A Home-Grown Problem: Air pollution in America

Clean air is something that most of us take for granted—most of us don’t have to worry about whether the air that we breathe will cause health issues for us or not. When we think about the people affected by polluted air, we think of workers in third world countries or people with unique medical conditions that make them uniquely sensitive to dust and smog. However, clean air is a very real concern for regular workers right here in America—and ignoring it could lead to long-term health consequences for thousands, according to experts at Robovent.

Thousands of manufacturing workers work under conditions that could be hazardous to their health. The most notable form of air pollution in manufacturing facilities comes from weld fumes. Weld fumes are produced, as their name would suggest, by welding.
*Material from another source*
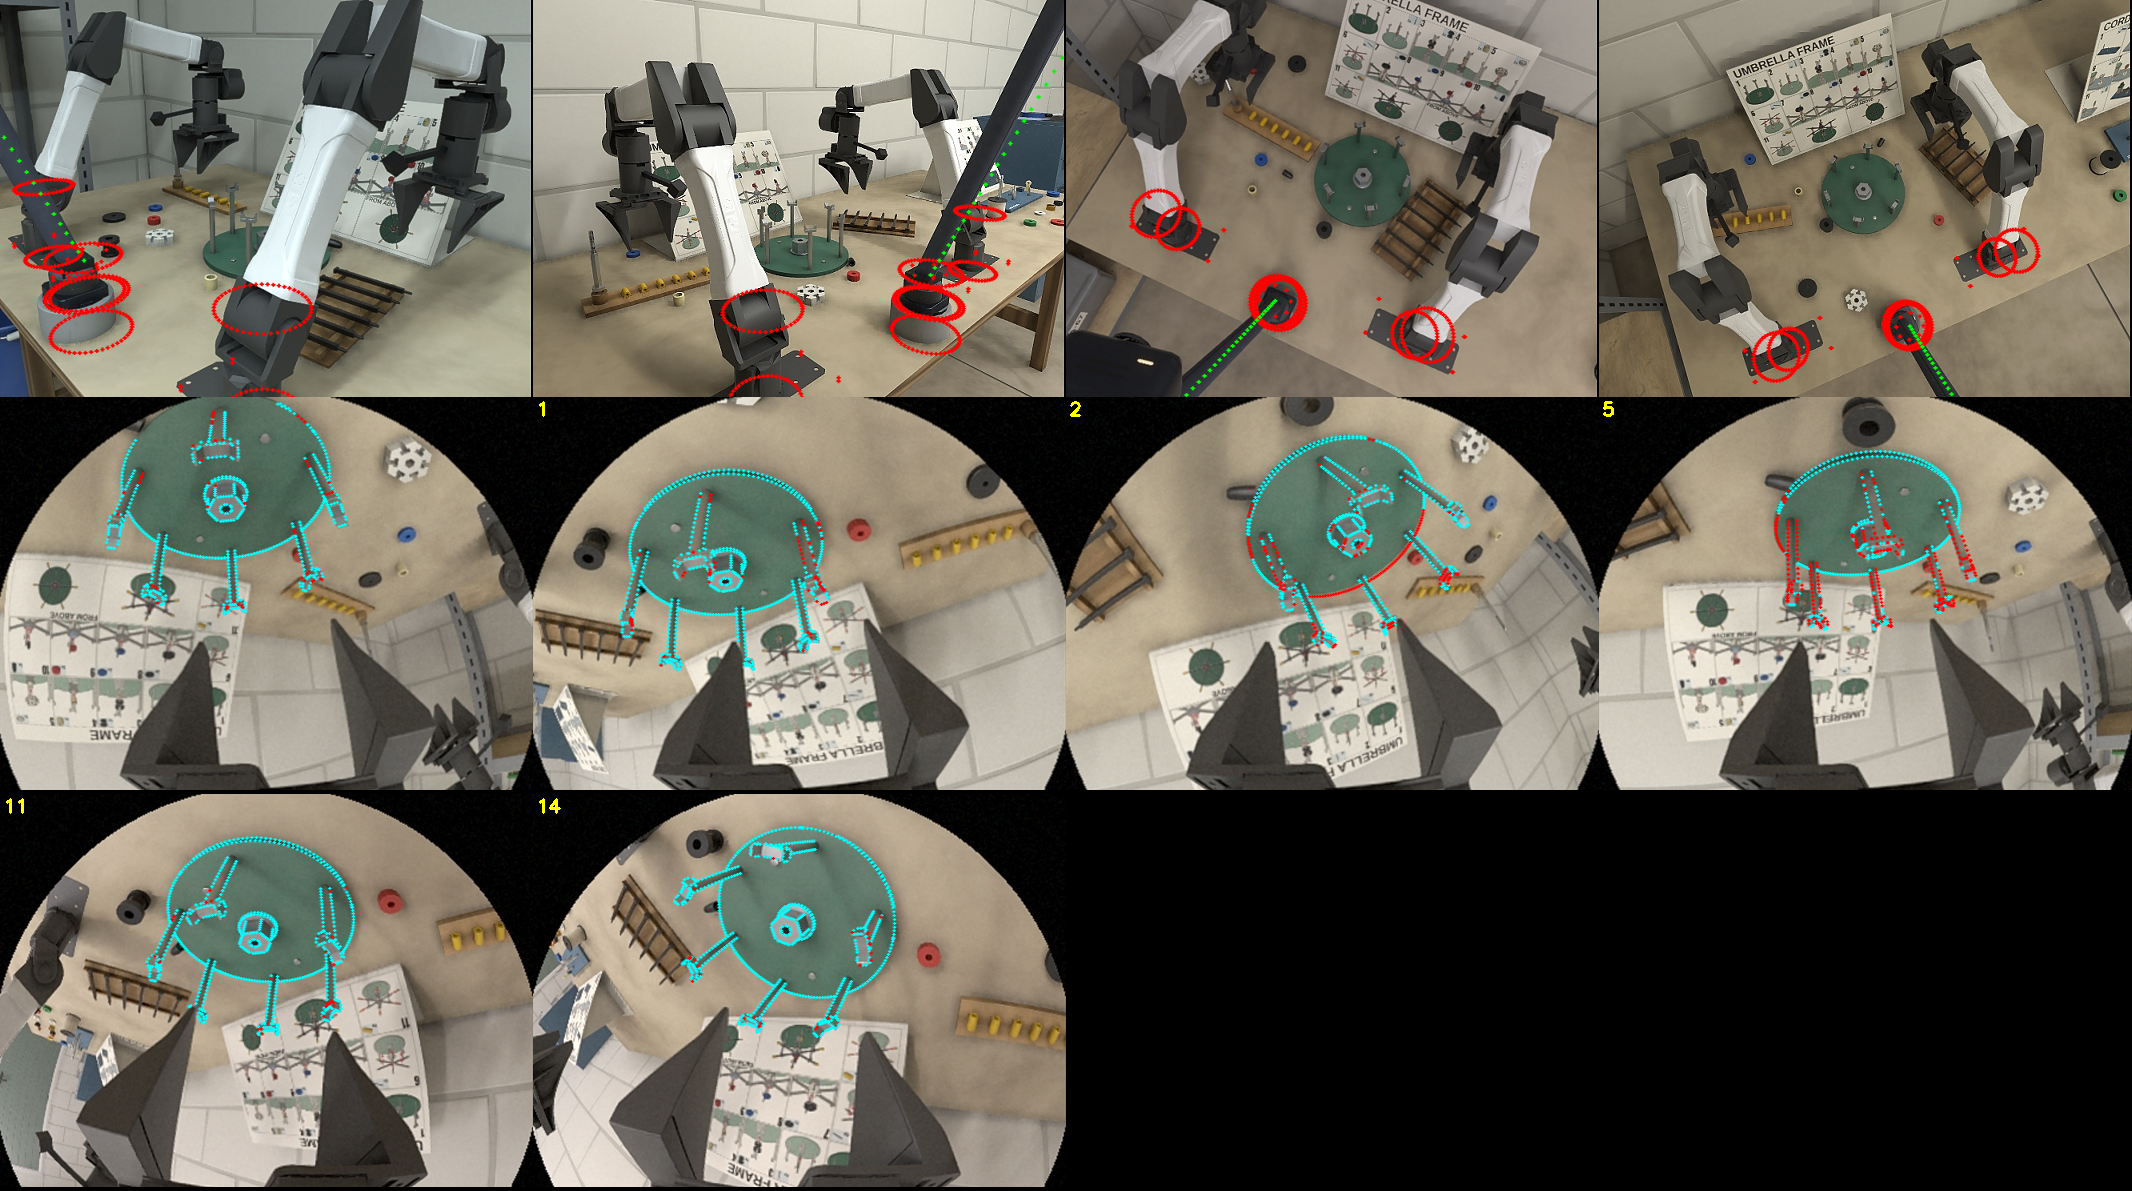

The welding process creates microscopic metal particles that are released into the air and can be breathed in by unsuspecting workers or bystanders.

Weld fumes are dangerous in large part due to their microscopic size. They are unnoticeable when ingested, and can collect in lungs, and even move on to the bloodstream. Foreign objects in the lungs and bloodstream is a cause for concern in any context, but these weld fumes become even more dangerous when manufacturing workers are welding certain kinds of metals. Exposure to particulates of hexavalent chromium or manganese, in particular, can cause severe health issues. These two metals are alarmingly prevalent in common metals, such as stainless steel. As it’s very likely that workers will encounter weld fumes containing these dangerous metals, caution is a must in a workplace where welding is taking place.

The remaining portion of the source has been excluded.